Shells on the beach mirror and mute the colors of the island: pink Florida fighting conch, cerulean lion’s paw, and lavender olive shells blot out the sand. Sanibel’s crescent shape and its position along the edge of Florida make it an ideal landing place for shells getting washed along the sea bed.



“Sanibel Island is notable for the number and variety of sea shells on its beaches. Every tide and storm wash ashore thousands of specimens of some 300 varieties. Among them are the multicolored calico shells, of which the pale lemon-yellow is the rarest; the lion's paw, a dark orange-red; the white, bowl-shaped, yellow-lined buttercup, which comes from deep water and is seldom found in pairs; the delicately scalloped rose cockle, its interior shading from pale salmon pink to deep rose, and often tinged with orange and purple; the large red-brown cockle, used for souvenirs and in the manufacture of trays, lamps, and other objects; the fragile white angel's wing; the Chinese alphabet, a smooth white shell with curious markings; and the slender polished olive, tapering at both ends and shading from dark brown to light tan, also called the Panama shell. Perhaps rarest of all is the junonia, a deep-sea mollusk, its creamy white exterior marked with spiral rows of square brown or orange spots. Perfect junonia specimens have sold for $200. Florida shore life is described in Florida Sea Shells (1936), by B.D.E.Aldrich and E.Snyder. The Sanibel Sea Shell Fair is held annually in February.⁠”

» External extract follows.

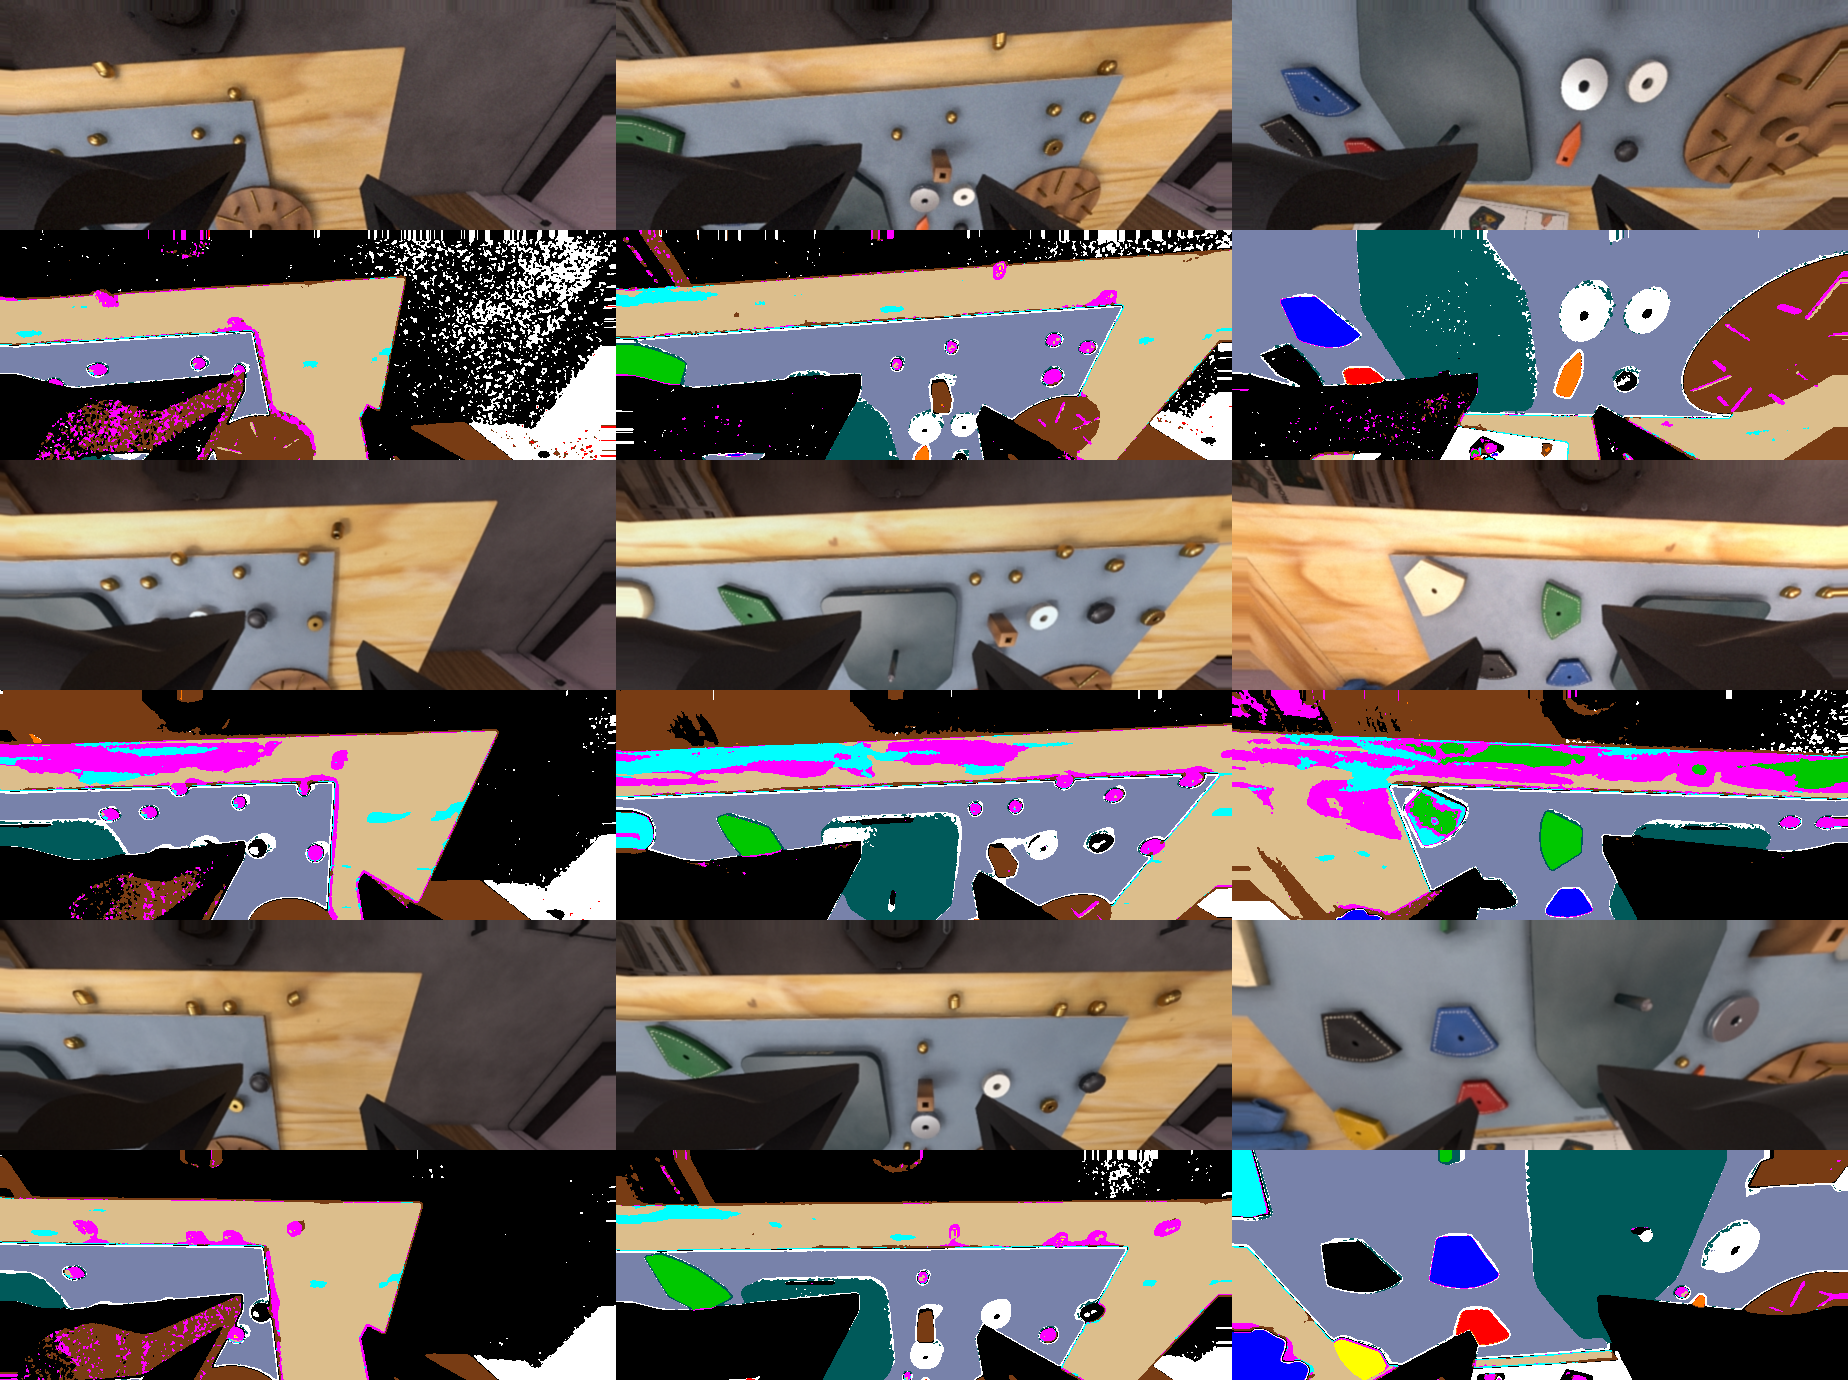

Not much has changed since then. On February 17, the Sanibel Captiva Shell Cub kicked off its seventy-fifth annual shell fair (“Shellabration”) with the Sanibel Stoop. The Sanibel Stoop is named after the stooped over posture of a shell collector as they scour the beach for cockles, sand dollars, and coquina. During the Sanibel Stoop event at the fair, shellers gather along the beach en masse to stoop over as if looking for shells. The fair includes other things – shell lectures, shell salesman, shell books, to name a few – but make no mistake: people come here to hunt for shells. The hunt along the beach, the thrill at finding a perfect Scotch Bonnet, the ache in your lower back at the end of the day – this is Sanibel's allure for shell collectors.

Shellers aside, Sanibel appeals to tourists seeking old Florida, or, at the very least, the picture they keep in their head of old Florida. The island does not disappoint. It has no stop lights, no chain stores (except for one Dairy Queen, grandfathered in when the island enacted tight growth management practices), and Sanibel still looks much as the Guide describes it:

“The island, 2 miles wide and approximately 12 miles long, is a State game preserve; native and migratory birds are plentiful and can be studied at close range; wild flowers grow profusely in spring and summer; the Gulf and bay offer excellent fishing at all seasons.⁠”

The Sanibel Light, arguably the least colorful thing on the island.

The Guide makes little mention of development on the island, and that holds true today. While there is no shortage of colorful, quaint beach bungalows, time shares, and inns that will take your money in exchange for a night or two on the island, they come second to the natural splendor. Sanibel seems content to fade behind the brilliant colors of blue wildflowers, roseate spoonbills, and purple donax. The island explodes in a stunning array of color, from fuchsia bougainvillea peeking out from every white picket fence to buttery yellow frangipani lining the bike path that runs the length of the island. This is not an island where you come with a purpose; this is an island where you come to absorb the scents and pace of Florida.